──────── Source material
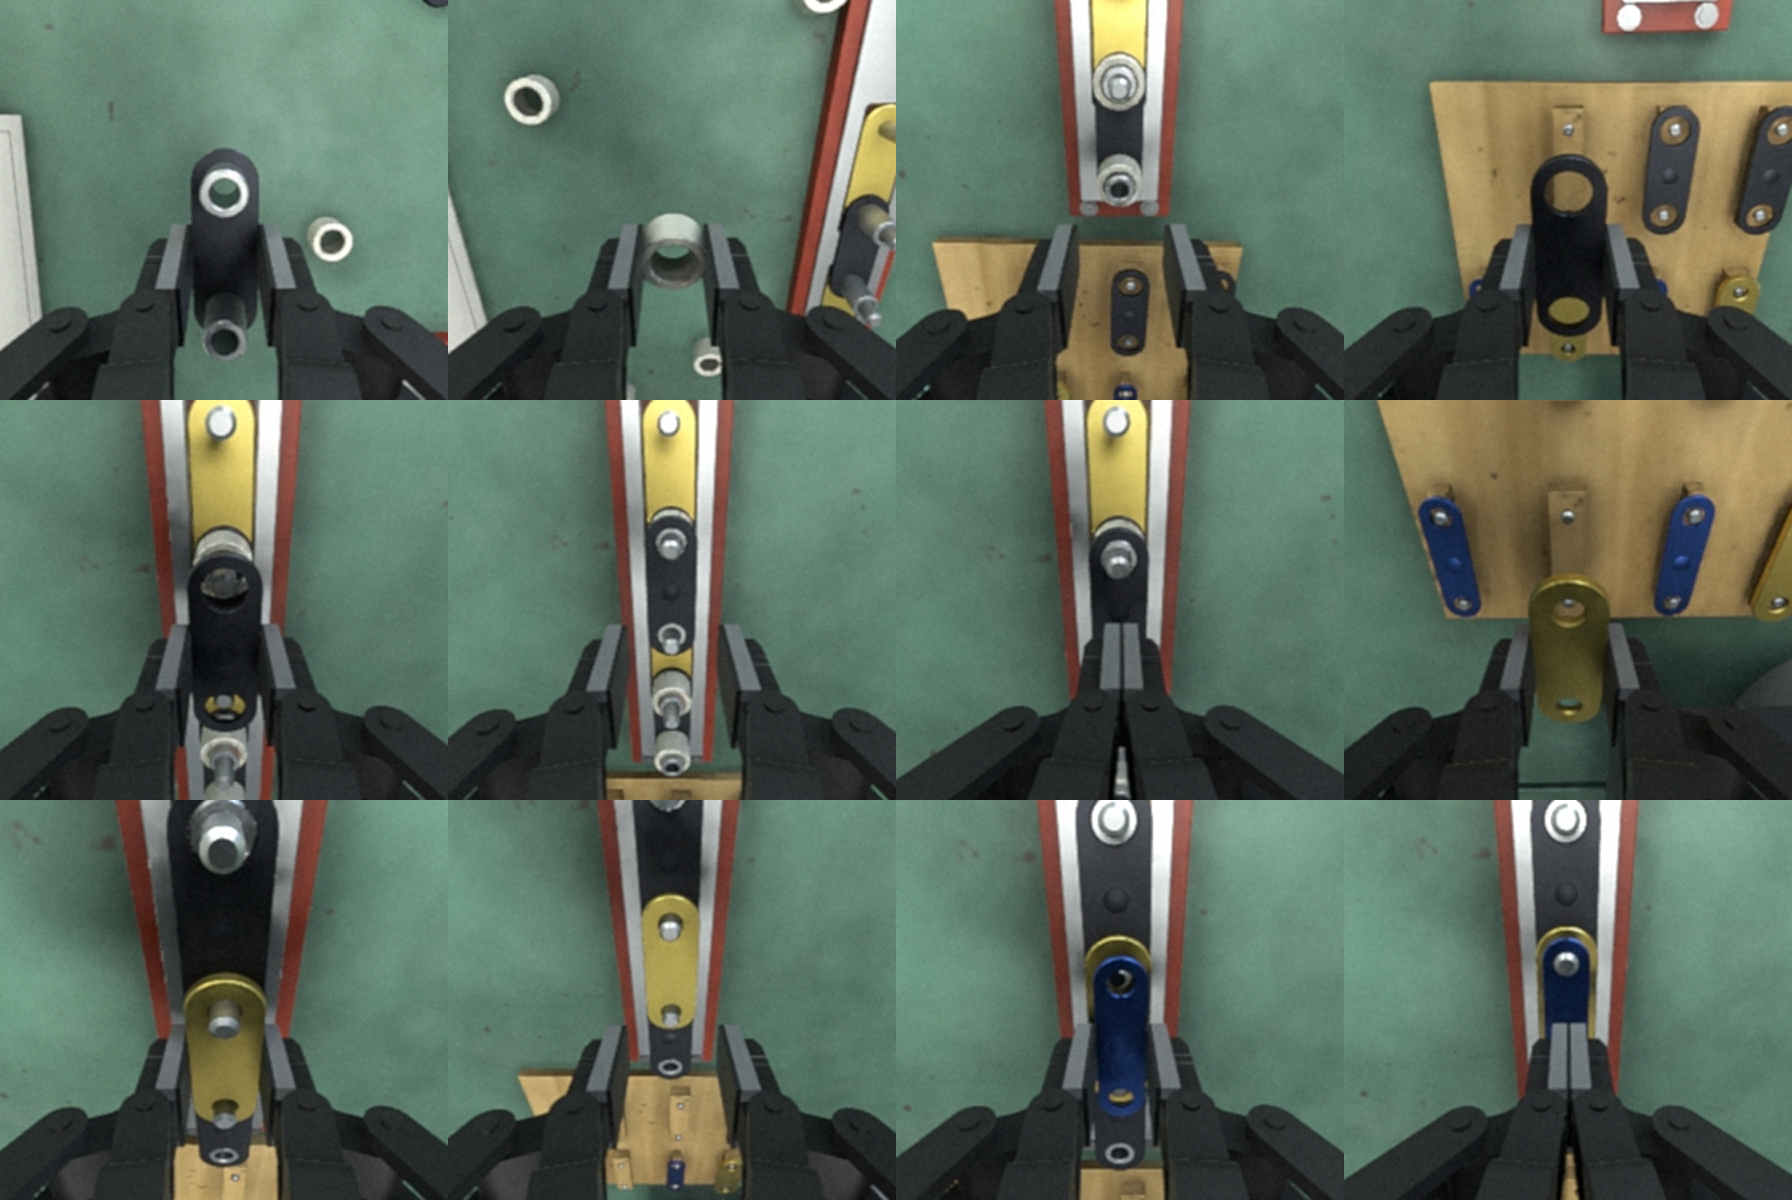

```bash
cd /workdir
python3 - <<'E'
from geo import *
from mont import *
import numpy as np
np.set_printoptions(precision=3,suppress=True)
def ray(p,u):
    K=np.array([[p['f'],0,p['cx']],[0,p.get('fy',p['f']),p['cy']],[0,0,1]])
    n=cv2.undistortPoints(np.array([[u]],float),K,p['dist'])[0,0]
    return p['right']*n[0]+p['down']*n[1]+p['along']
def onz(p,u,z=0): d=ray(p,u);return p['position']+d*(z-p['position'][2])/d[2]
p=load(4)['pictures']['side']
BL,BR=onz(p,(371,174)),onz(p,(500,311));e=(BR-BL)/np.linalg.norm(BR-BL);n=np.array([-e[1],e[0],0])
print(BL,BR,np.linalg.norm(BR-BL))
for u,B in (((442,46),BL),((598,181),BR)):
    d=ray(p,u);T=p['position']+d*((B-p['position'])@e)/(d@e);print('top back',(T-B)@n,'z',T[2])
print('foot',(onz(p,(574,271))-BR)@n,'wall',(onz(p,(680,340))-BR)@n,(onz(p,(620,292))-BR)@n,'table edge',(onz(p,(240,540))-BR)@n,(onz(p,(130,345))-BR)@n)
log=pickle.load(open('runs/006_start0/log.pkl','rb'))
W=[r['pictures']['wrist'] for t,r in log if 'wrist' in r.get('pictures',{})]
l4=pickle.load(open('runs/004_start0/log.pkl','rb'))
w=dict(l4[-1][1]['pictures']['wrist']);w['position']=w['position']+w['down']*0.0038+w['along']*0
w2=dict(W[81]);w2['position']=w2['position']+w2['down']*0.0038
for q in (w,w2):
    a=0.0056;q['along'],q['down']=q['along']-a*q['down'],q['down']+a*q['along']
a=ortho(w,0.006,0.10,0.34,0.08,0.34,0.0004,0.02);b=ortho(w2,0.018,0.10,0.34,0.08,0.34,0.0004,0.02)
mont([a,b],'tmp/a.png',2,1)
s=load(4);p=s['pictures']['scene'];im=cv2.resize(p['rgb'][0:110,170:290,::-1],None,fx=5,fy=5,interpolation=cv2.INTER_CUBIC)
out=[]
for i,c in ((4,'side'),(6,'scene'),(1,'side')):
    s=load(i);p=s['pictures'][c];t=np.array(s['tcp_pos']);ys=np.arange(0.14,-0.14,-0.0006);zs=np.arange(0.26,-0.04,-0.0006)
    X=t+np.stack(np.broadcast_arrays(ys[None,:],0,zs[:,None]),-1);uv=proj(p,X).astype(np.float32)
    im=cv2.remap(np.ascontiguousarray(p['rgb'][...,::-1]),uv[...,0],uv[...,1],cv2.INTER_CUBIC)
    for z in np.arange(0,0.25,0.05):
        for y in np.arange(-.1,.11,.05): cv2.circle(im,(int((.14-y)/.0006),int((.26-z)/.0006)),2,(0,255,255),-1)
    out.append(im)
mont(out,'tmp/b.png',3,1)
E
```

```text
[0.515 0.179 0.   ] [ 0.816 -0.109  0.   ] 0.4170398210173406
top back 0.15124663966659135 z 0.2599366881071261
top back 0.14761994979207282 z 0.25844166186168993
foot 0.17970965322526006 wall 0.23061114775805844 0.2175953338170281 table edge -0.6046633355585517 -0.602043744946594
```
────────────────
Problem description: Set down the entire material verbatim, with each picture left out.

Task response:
```bash
cd /workdir
python3 - <<'E'
from geo import *
from mont import *
import numpy as np
np.set_printoptions(precision=3,suppress=True)
def ray(p,u):
    K=np.array([[p['f'],0,p['cx']],[0,p.get('fy',p['f']),p['cy']],[0,0,1]])
    n=cv2.undistortPoints(np.array([[u]],float),K,p['dist'])[0,0]
    return p['right']*n[0]+p['down']*n[1]+p['along']
def onz(p,u,z=0): d=ray(p,u);return p['position']+d*(z-p['position'][2])/d[2]
p=load(4)['pictures']['side']
BL,BR=onz(p,(371,174)),onz(p,(500,311));e=(BR-BL)/np.linalg.norm(BR-BL);n=np.array([-e[1],e[0],0])
print(BL,BR,np.linalg.norm(BR-BL))
for u,B in (((442,46),BL),((598,181),BR)):
    d=ray(p,u);T=p['position']+d*((B-p['position'])@e)/(d@e);print('top back',(T-B)@n,'z',T[2])
print('foot',(onz(p,(574,271))-BR)@n,'wall',(onz(p,(680,340))-BR)@n,(onz(p,(620,292))-BR)@n,'table edge',(onz(p,(240,540))-BR)@n,(onz(p,(130,345))-BR)@n)
log=pickle.load(open('runs/006_start0/log.pkl','rb'))
W=[r['pictures']['wrist'] for t,r in log if 'wrist' in r.get('pictures',{})]
l4=pickle.load(open('runs/004_start0/log.pkl','rb'))
w=dict(l4[-1][1]['pictures']['wrist']);w['position']=w['position']+w['down']*0.0038+w['along']*0
w2=dict(W[81]);w2['position']=w2['position']+w2['down']*0.0038
for q in (w,w2):
    a=0.0056;q['along'],q['down']=q['along']-a*q['down'],q['down']+a*q['along']
a=ortho(w,0.006,0.10,0.34,0.08,0.34,0.0004,0.02);b=ortho(w2,0.018,0.10,0.34,0.08,0.34,0.0004,0.02)
mont([a,b],'tmp/a.png',2,1)
s=load(4);p=s['pictures']['scene'];im=cv2.resize(p['rgb'][0:110,170:290,::-1],None,fx=5,fy=5,interpolation=cv2.INTER_CUBIC)
out=[]
for i,c in ((4,'side'),(6,'scene'),(1,'side')):
    s=load(i);p=s['pictures'][c];t=np.array(s['tcp_pos']);ys=np.arange(0.14,-0.14,-0.0006);zs=np.arange(0.26,-0.04,-0.0006)
    X=t+np.stack(np.broadcast_arrays(ys[None,:],0,zs[:,None]),-1);uv=proj(p,X).astype(np.float32)
    im=cv2.remap(np.ascontiguousarray(p['rgb'][...,::-1]),uv[...,0],uv[...,1],cv2.INTER_CUBIC)
    for z in np.arange(0,0.25,0.05):
        for y in np.arange(-.1,.11,.05): cv2.circle(im,(int((.14-y)/.0006),int((.26-z)/.0006)),2,(0,255,255),-1)
    out.append(im)
mont(out,'tmp/b.png',3,1)
E
```

```text
[0.515 0.179 0.   ] [ 0.816 -0.109  0.   ] 0.4170398210173406
top back 0.15124663966659135 z 0.2599366881071261
top back 0.14761994979207282 z 0.25844166186168993
foot 0.17970965322526006 wall 0.23061114775805844 0.2175953338170281 table edge -0.6046633355585517 -0.602043744946594
```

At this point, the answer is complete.